Извозчик оглянулся, доброжелательно хмыкнул и взмахнул кнутом над головой. Старая кобыла Мийра в свою очередь посмотрела через оглоблю на хозяина и пошла медленным шагом.

— Нно-оо! — кричал Румм и смеялся: — Мийра, не позорь меня!

Мийра, знать, поняла и затрусила потихоньку, колокольчики на шее у нее зазвенели, словно это были настоящие бубенцы.

— Слушай, Румм, а ведь колокольчики-то у тебя ржавые! — весело крикнул извозчику Рууди.

Извозчик оглянулся и, посмеиваясь, ответил:

— Каждый год не до новых! — так, будто все это из- за лености, а не потому, что в кармане пусто.

«Все сегодня смеются», — подумала Мирьям и решила развеселить Лоори, которая сидела мрачная, — показала ей язык, что обычно всегда действовало.

Но Лоори осталась серьезной, мало того, сама в ответ показала язык и отвернулась.

«Ну где найти для отца убежище?»

Когда многоопытная Мийра осторожно свернула с улицы Ренибелла на улицу Освальда, какая-то красивая барышня помахала дяде Рууди рукой. Тот помахал в ответ.

Трилогия о Мирьям (Маленькие люди. Колодезное зеркало. Старые дети) i_011.jpg

— Она что, твоя невеста? — допытывалась Мирьям.

— Да нет, просто так, барышня, — ответил Рууди и снова положил руку, которой только что махал, на плечо племянницы.

Мирьям осталась довольна таким ответом: не хватало еще, чтобы дядя Рууди женился и у него пошли бы дети, тогда он возьмет и забудет Мирьям!

Снег застревал в челке, скатывался капельками на лоб, чтобы просохнуть тут же, на раскрасневшемся от ветра лице.

По городским улицам сновали люди: кто с елкой на плече, у кого руки полны свертков.

Мирьям с удовольствием помахала бы всем, мимо кого, звеня колокольчиками, они проносились, но заботы превозмогали ее веселье.

Когда уставшая после долгой дороги Мийра, изредка позвякивая колокольчиками, не спеша свернула на дорогу, проходившую по кладбищу, Мирьям спросила у дяди Рууди:

— А пристав, он ведь не ходит на кладбище?

— Да вроде бы нет, — деловито ответил Рууди, уже привыкший к странным вопросам племянницы.

— А полицейский? — вполголоса допытывалась она.

— И ему особо нечего здесь делать, разве что когда хоронит родичей.

Мирьям смотрела на мелькавшие по обе стороны дороги свечи, что были зажжены на могилах, и думала:

«Тут самое спокойное место на всей земле».

Шел плотный снег, но безмолвные огоньки продолжали упорно мерцать. Кого-то хоронили, заунывное церковное песнопение уносилось в белесые сумерки.

Звонил по усопшему колокол, звон его жутковатым гулом врезался в теньканье колокольчиков. И Мирьям вдруг почувствовала страх.

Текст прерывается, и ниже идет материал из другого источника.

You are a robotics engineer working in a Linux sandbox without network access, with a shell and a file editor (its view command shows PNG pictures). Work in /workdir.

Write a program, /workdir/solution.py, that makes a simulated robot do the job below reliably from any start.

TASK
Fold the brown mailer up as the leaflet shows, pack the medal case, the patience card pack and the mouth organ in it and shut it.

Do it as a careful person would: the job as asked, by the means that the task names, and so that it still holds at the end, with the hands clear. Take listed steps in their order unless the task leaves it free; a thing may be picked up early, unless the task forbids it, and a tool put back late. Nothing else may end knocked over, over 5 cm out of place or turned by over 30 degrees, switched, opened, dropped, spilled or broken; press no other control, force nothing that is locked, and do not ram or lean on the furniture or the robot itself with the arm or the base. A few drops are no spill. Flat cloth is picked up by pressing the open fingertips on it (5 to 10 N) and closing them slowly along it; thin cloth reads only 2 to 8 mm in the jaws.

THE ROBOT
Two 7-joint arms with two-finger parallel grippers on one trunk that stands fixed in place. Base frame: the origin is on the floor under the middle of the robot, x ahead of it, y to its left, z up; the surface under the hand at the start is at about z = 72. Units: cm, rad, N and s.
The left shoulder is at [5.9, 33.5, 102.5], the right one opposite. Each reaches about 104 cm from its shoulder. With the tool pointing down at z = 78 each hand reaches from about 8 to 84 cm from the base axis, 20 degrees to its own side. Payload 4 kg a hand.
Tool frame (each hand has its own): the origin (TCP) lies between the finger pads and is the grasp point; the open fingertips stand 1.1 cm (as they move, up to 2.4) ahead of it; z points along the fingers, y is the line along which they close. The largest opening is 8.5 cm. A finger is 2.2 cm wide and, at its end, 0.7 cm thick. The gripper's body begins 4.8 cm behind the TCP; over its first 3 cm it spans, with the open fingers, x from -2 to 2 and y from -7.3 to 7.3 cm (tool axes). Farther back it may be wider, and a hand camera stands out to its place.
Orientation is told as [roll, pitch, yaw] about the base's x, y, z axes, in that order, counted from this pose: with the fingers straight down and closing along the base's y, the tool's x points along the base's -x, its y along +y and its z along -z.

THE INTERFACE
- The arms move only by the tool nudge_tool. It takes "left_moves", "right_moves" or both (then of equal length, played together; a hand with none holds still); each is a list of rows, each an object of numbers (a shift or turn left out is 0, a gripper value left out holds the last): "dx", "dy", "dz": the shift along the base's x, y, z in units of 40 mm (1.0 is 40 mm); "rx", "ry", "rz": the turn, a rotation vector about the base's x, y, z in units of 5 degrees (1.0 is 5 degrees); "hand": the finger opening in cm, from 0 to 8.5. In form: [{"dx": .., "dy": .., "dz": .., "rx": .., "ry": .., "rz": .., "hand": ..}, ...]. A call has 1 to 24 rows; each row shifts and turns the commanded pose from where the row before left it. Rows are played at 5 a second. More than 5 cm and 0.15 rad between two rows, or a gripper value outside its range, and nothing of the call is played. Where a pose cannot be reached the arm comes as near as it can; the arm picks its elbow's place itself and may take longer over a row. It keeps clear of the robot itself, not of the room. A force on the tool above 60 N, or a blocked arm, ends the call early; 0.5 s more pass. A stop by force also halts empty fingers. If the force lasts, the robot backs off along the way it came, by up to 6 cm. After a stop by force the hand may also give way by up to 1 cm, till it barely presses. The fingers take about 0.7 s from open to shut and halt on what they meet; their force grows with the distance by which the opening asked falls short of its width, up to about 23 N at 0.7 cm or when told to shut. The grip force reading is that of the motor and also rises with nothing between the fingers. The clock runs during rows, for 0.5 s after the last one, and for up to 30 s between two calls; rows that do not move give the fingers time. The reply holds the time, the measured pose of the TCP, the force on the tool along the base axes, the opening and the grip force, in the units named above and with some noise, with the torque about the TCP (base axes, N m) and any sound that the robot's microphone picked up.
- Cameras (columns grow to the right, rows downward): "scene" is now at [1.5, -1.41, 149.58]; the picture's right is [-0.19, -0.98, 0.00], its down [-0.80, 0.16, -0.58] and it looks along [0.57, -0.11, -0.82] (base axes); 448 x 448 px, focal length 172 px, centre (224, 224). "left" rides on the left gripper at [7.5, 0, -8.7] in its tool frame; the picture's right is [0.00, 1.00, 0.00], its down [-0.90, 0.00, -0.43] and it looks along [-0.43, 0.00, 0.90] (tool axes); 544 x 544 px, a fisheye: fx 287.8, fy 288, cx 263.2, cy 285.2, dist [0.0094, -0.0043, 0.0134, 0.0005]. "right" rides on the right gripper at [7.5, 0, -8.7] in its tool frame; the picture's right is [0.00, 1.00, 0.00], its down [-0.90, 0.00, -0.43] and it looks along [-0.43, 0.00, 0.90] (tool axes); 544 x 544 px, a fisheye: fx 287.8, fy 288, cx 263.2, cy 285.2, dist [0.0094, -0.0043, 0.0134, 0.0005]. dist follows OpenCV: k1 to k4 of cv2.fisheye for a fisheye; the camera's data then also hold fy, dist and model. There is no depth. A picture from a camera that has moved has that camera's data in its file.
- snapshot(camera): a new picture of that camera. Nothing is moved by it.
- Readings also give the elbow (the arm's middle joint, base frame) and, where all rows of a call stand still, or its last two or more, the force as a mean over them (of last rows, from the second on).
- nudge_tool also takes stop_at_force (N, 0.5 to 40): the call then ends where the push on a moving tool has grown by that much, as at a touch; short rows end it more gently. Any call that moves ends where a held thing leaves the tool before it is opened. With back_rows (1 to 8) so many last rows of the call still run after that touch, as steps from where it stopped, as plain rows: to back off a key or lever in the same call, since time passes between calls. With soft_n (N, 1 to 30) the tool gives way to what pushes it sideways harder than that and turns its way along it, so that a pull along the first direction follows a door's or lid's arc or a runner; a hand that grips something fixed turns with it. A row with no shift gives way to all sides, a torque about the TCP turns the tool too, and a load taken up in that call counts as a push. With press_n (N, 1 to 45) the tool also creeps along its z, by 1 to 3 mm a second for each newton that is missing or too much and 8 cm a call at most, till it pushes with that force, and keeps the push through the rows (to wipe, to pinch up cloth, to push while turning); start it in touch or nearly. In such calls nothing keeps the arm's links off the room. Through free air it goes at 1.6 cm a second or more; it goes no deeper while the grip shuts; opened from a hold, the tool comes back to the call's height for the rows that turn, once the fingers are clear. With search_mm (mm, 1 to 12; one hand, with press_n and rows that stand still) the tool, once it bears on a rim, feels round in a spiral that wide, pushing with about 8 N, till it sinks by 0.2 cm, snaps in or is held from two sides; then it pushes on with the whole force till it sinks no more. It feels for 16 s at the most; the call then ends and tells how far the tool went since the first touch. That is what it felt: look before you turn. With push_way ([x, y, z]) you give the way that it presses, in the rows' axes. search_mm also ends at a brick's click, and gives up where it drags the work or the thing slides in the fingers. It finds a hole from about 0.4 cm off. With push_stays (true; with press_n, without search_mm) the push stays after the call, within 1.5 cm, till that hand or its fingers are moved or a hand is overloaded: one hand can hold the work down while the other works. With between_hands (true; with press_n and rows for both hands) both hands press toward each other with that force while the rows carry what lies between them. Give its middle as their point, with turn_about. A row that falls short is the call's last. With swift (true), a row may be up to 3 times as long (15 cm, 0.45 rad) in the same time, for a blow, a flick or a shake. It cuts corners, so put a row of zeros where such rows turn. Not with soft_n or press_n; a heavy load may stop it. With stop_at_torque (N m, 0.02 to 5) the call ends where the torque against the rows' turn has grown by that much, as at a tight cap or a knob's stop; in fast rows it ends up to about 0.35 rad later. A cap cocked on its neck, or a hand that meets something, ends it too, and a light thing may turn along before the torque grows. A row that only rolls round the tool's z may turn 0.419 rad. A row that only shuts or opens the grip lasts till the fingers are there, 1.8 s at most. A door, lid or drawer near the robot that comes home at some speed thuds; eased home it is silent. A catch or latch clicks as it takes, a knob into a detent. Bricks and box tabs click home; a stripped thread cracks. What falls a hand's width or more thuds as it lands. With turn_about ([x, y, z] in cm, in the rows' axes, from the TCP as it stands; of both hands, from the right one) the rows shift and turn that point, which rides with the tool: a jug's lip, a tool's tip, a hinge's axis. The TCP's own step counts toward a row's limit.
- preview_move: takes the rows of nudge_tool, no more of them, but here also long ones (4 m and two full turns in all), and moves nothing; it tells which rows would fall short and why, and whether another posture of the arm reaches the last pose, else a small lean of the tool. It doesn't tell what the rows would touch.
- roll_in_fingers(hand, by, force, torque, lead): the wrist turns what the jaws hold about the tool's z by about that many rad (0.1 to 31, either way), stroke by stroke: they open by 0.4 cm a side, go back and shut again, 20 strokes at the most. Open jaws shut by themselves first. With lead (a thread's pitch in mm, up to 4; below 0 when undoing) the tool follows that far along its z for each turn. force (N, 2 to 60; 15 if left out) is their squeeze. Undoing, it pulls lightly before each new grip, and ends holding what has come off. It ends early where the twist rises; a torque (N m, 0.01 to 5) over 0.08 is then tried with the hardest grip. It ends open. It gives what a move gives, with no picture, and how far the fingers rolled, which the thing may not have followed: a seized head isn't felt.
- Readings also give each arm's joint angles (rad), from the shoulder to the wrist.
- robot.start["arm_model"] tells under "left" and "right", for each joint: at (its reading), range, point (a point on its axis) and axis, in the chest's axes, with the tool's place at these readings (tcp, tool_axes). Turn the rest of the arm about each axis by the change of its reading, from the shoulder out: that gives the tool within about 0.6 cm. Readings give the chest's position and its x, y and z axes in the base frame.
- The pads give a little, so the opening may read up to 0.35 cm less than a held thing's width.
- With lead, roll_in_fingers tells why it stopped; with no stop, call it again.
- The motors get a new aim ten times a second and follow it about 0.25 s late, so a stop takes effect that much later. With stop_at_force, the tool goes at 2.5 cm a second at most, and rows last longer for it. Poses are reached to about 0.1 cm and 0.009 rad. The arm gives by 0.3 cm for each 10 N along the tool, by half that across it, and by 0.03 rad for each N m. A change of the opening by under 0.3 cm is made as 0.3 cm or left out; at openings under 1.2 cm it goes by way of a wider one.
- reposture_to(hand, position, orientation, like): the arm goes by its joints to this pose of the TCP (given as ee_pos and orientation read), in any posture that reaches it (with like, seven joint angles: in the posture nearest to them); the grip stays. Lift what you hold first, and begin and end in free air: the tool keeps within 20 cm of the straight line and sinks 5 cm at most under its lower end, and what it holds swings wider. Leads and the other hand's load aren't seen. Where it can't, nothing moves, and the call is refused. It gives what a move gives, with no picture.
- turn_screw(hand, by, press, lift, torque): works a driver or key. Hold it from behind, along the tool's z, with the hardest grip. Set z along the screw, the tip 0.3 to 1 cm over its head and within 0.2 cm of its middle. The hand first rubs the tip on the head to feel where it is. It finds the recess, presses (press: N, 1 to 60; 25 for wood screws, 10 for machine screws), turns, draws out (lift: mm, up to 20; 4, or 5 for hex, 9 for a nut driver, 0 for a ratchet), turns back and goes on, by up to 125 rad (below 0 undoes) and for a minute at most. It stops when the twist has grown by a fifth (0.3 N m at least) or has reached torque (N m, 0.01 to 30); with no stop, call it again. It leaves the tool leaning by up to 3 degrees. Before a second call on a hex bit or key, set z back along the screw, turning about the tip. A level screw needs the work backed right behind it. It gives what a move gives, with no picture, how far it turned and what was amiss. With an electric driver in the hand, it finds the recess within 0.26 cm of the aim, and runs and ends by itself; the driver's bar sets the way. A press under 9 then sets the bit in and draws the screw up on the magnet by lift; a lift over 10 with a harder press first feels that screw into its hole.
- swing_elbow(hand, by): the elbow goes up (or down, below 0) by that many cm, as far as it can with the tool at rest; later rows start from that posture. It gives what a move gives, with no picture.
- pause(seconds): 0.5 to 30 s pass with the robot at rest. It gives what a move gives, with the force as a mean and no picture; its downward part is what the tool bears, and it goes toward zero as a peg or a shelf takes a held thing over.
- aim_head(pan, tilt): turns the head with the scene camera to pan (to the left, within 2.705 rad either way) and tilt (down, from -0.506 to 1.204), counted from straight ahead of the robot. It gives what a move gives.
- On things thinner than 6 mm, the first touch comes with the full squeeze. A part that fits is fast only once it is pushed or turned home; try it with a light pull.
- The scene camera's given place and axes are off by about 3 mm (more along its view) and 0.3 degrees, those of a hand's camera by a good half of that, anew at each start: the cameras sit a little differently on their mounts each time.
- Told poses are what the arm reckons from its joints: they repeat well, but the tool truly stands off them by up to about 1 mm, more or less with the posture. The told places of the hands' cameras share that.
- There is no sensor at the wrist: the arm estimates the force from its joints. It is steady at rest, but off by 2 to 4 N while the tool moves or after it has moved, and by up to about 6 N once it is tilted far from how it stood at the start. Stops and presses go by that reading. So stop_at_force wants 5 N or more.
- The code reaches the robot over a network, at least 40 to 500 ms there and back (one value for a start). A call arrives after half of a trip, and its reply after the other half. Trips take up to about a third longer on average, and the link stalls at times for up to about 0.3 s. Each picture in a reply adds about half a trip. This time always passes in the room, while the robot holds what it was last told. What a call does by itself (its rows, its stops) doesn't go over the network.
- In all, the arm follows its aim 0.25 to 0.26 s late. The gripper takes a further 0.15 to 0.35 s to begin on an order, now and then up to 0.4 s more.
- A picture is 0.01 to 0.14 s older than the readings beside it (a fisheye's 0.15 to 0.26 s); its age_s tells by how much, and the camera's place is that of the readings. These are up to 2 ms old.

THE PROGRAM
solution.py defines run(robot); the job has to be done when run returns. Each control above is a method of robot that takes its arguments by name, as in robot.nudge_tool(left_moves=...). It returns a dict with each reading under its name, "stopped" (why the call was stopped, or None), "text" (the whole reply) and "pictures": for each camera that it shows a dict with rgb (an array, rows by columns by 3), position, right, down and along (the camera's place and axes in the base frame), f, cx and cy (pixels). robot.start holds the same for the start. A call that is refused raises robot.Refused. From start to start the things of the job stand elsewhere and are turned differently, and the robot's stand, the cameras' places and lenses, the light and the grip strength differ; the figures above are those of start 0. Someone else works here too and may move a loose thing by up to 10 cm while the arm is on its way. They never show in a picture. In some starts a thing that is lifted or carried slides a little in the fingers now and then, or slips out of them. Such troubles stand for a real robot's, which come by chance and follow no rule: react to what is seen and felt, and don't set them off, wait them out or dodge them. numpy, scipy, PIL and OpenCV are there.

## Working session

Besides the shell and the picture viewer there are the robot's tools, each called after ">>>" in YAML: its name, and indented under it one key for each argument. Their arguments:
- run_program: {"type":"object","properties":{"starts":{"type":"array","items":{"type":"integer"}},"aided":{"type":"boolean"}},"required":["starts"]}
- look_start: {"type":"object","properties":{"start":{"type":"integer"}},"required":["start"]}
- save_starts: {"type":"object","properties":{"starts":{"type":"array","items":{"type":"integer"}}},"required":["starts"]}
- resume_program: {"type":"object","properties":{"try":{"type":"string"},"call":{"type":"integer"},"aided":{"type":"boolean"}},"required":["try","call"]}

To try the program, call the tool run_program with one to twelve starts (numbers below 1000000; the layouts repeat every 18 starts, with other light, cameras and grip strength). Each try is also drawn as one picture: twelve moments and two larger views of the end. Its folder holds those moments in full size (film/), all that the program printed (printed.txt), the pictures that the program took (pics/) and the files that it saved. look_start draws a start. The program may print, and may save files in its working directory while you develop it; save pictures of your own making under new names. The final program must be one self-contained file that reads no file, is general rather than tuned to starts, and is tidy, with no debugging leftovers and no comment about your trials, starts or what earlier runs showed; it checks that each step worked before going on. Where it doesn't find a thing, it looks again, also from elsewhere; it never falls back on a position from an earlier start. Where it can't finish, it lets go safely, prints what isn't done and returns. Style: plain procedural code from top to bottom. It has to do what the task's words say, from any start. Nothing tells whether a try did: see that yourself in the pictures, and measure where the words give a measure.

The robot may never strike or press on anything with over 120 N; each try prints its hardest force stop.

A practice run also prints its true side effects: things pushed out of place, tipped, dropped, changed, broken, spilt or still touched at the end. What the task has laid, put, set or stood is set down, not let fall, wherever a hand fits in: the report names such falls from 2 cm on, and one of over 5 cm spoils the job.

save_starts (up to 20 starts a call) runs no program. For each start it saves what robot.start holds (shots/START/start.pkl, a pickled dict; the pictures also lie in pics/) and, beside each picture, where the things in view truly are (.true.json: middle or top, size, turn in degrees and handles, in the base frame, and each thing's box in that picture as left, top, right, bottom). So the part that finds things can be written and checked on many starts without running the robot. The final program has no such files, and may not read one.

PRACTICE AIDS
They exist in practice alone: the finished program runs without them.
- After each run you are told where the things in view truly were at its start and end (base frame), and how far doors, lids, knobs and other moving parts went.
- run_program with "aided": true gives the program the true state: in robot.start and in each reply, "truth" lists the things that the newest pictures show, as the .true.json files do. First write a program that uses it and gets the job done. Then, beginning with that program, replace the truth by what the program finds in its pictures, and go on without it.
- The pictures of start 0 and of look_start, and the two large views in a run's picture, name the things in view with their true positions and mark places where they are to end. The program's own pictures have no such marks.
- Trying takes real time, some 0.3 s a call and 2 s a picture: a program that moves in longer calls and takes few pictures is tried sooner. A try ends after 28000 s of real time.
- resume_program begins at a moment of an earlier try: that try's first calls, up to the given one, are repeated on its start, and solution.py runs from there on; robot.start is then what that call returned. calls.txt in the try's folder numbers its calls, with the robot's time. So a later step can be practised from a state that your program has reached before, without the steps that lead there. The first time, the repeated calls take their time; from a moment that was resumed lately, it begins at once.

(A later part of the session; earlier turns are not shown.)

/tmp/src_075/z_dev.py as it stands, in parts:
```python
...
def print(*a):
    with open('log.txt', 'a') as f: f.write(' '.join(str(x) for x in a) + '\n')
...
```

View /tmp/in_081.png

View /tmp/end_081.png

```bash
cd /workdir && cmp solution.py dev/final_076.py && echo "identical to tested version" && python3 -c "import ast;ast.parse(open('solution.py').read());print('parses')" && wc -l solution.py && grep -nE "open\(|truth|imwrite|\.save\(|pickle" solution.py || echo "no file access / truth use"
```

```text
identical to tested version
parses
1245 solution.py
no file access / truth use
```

Ее взору открылась дедушкина могила, вся запорошенная снегом.

«Нет, отца нельзя прятать на кладбище», — размышляла Мирьям, и горький стыд охватил ее за то, что она минуту назад думала иначе.

Дядя Рууди зажег могильные свечи.

Мирьям пыталась вспомнить дедушку, но печаль об отце помешала воспоминаниям.

И Мирьям впервые с удивлением поняла, что она и отца своего любит.

27

После кладбища Мирьям стала кашлять.

— Придется выпить лекарства, — решила мама.

— Я не хочу! — хныкала Мирьям, которая ненавидела всякие горькие порошки.

— Но я дам тебе необыкновенное лекарство, — уговаривала мама и отыскала маленький коричневый пузырек. — Эти капли в подвале своего замка приготовил мудрый датский король, который смешал нектар с цветков и принцессины слезы. Вот увидишь, это обязательно поможет!

Мирьям согласилась выпить лекарство и не пожалела. Кашель вроде бы улегся.

К вечеру наступила оттепель. Снег обмяк, и в темнеющих вмятинах следов выступила вода. Влажный воздух был полон звенящего зова колоколов.

Мирьям спряталась за занавеску и глянула в окна противоположного дома, где так дружно мерцали свечки и где под выбеленными потолками не горели сегодня яркие, без абажуров, электрические лампочки.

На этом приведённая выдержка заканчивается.